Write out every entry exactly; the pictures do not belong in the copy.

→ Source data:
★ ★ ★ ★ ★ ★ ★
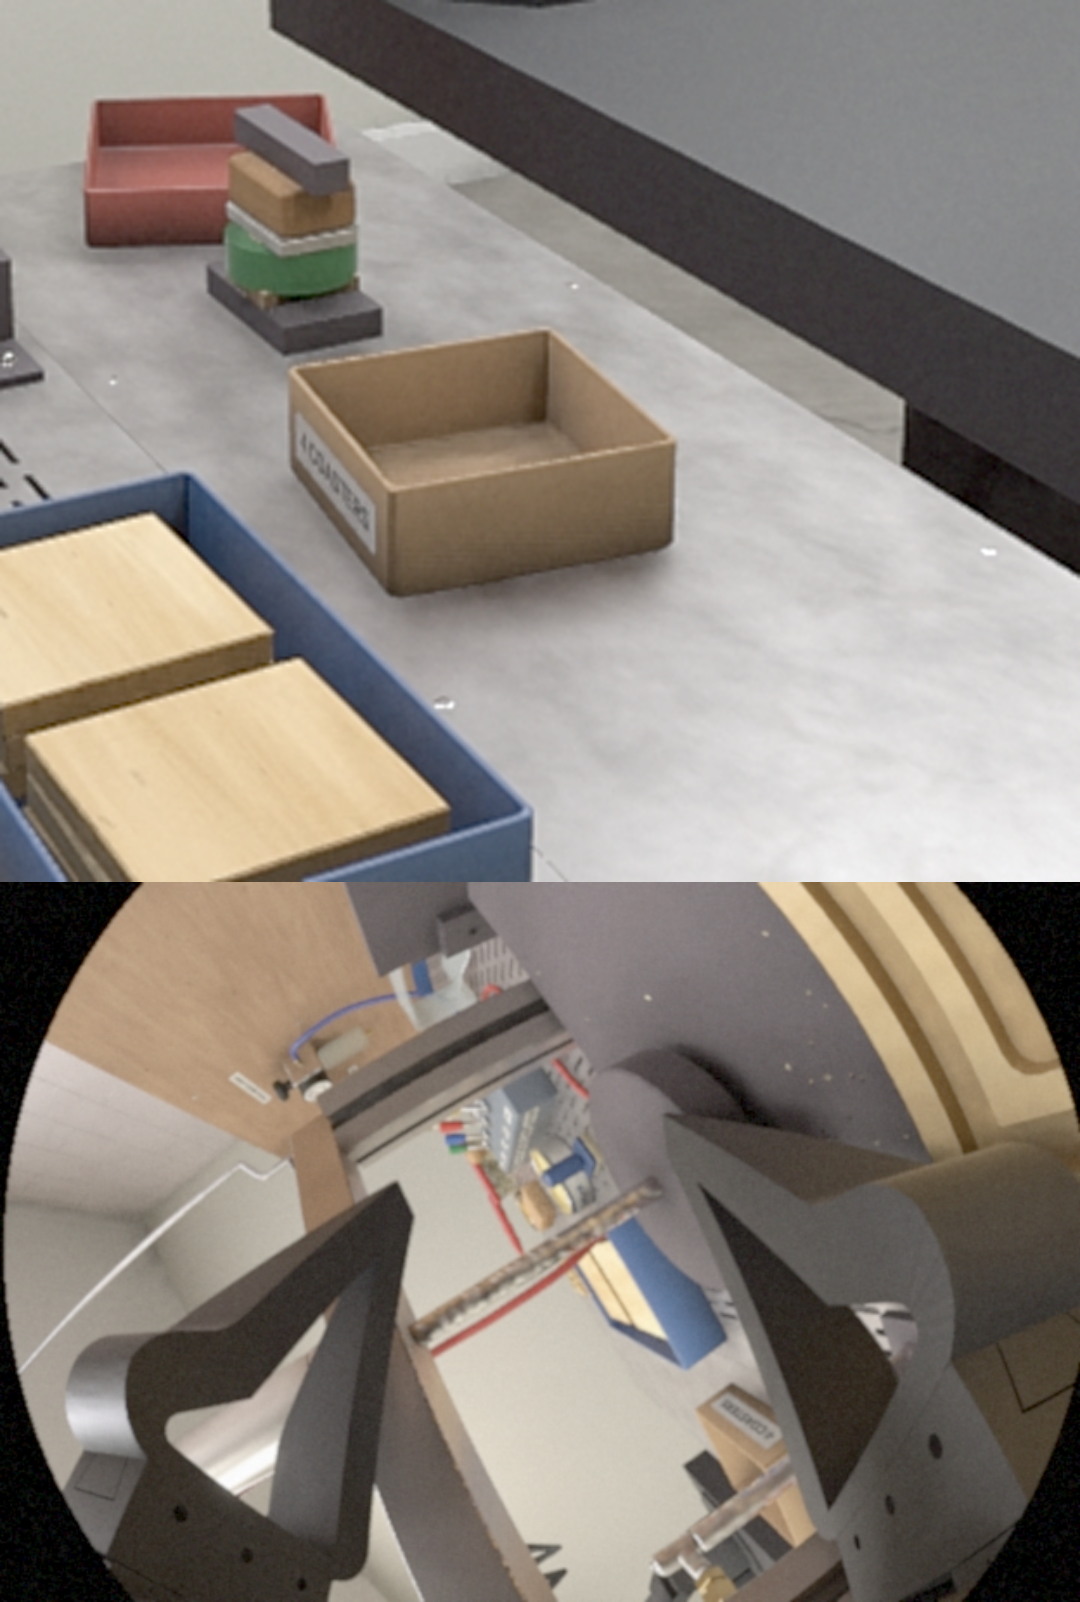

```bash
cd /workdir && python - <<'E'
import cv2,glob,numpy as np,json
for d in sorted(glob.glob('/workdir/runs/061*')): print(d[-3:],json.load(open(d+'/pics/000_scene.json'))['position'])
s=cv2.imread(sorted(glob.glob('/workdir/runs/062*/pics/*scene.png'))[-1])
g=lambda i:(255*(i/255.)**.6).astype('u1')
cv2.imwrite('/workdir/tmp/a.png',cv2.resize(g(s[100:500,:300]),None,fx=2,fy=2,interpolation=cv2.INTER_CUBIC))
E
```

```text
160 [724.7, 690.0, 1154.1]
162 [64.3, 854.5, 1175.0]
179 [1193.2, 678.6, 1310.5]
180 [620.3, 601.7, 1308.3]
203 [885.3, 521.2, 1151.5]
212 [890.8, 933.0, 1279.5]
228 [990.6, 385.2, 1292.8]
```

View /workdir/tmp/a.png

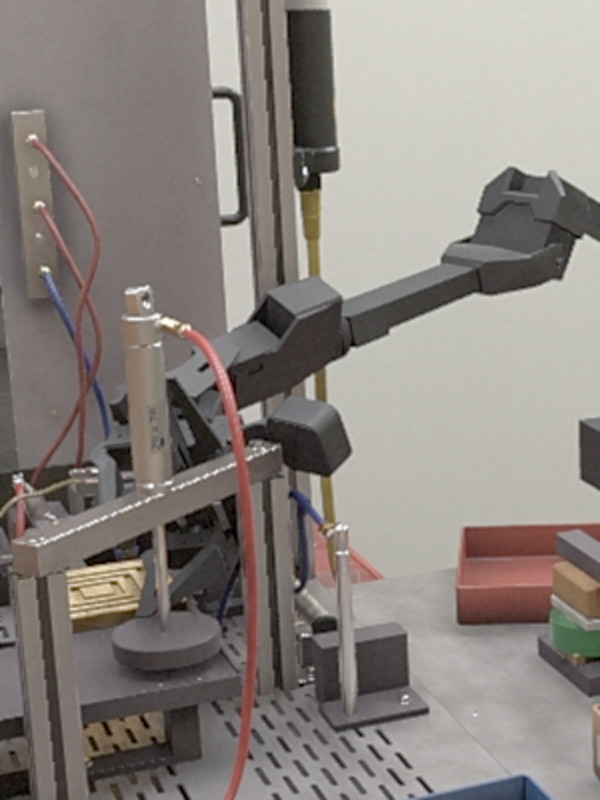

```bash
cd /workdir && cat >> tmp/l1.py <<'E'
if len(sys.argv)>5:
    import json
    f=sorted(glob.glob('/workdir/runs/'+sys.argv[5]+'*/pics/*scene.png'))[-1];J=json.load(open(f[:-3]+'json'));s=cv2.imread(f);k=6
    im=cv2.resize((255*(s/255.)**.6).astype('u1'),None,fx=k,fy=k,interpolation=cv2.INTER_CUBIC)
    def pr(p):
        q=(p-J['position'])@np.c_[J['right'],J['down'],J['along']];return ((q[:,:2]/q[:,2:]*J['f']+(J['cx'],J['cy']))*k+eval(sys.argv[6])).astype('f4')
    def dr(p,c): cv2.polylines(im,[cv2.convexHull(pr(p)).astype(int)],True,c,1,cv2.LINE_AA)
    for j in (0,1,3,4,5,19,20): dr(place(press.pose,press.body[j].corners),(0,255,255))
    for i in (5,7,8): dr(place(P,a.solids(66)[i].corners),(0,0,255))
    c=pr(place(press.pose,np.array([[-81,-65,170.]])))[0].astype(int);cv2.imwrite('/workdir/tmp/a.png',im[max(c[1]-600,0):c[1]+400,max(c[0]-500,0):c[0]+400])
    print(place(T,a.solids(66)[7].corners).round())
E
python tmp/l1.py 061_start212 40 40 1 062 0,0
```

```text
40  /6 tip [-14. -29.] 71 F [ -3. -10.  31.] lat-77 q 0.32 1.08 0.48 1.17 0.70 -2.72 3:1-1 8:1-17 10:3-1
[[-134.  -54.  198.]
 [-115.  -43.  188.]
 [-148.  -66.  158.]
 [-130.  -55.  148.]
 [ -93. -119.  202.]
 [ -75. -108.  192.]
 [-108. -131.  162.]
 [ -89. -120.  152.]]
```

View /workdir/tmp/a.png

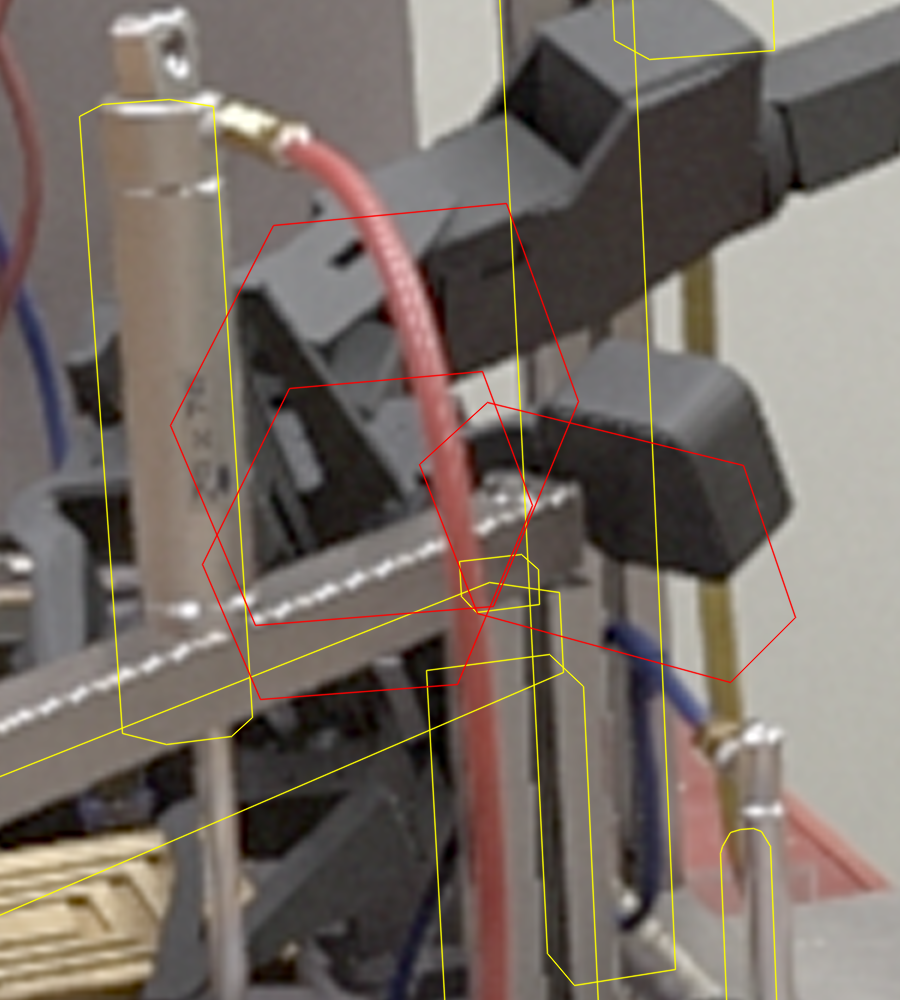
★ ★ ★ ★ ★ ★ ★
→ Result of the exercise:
```bash
cd /workdir && python - <<'E'
import cv2,glob,numpy as np,json
for d in sorted(glob.glob('/workdir/runs/061*')): print(d[-3:],json.load(open(d+'/pics/000_scene.json'))['position'])
s=cv2.imread(sorted(glob.glob('/workdir/runs/062*/pics/*scene.png'))[-1])
g=lambda i:(255*(i/255.)**.6).astype('u1')
cv2.imwrite('/workdir/tmp/a.png',cv2.resize(g(s[100:500,:300]),None,fx=2,fy=2,interpolation=cv2.INTER_CUBIC))
E
```

```text
160 [724.7, 690.0, 1154.1]
162 [64.3, 854.5, 1175.0]
179 [1193.2, 678.6, 1310.5]
180 [620.3, 601.7, 1308.3]
203 [885.3, 521.2, 1151.5]
212 [890.8, 933.0, 1279.5]
228 [990.6, 385.2, 1292.8]
```

View /workdir/tmp/a.png


```bash
cd /workdir && cat >> tmp/l1.py <<'E'
if len(sys.argv)>5:
    import json
    f=sorted(glob.glob('/workdir/runs/'+sys.argv[5]+'*/pics/*scene.png'))[-1];J=json.load(open(f[:-3]+'json'));s=cv2.imread(f);k=6
    im=cv2.resize((255*(s/255.)**.6).astype('u1'),None,fx=k,fy=k,interpolation=cv2.INTER_CUBIC)
    def pr(p):
        q=(p-J['position'])@np.c_[J['right'],J['down'],J['along']];return ((q[:,:2]/q[:,2:]*J['f']+(J['cx'],J['cy']))*k+eval(sys.argv[6])).astype('f4')
    def dr(p,c): cv2.polylines(im,[cv2.convexHull(pr(p)).astype(int)],True,c,1,cv2.LINE_AA)
    for j in (0,1,3,4,5,19,20): dr(place(press.pose,press.body[j].corners),(0,255,255))
    for i in (5,7,8): dr(place(P,a.solids(66)[i].corners),(0,0,255))
    c=pr(place(press.pose,np.array([[-81,-65,170.]])))[0].astype(int);cv2.imwrite('/workdir/tmp/a.png',im[max(c[1]-600,0):c[1]+400,max(c[0]-500,0):c[0]+400])
    print(place(T,a.solids(66)[7].corners).round())
E
python tmp/l1.py 061_start212 40 40 1 062 0,0
```

```text
40  /6 tip [-14. -29.] 71 F [ -3. -10.  31.] lat-77 q 0.32 1.08 0.48 1.17 0.70 -2.72 3:1-1 8:1-17 10:3-1
[[-134.  -54.  198.]
 [-115.  -43.  188.]
 [-148.  -66.  158.]
 [-130.  -55.  148.]
 [ -93. -119.  202.]
 [ -75. -108.  192.]
 [-108. -131.  162.]
 [ -89. -120.  152.]]
```

View /workdir/tmp/a.png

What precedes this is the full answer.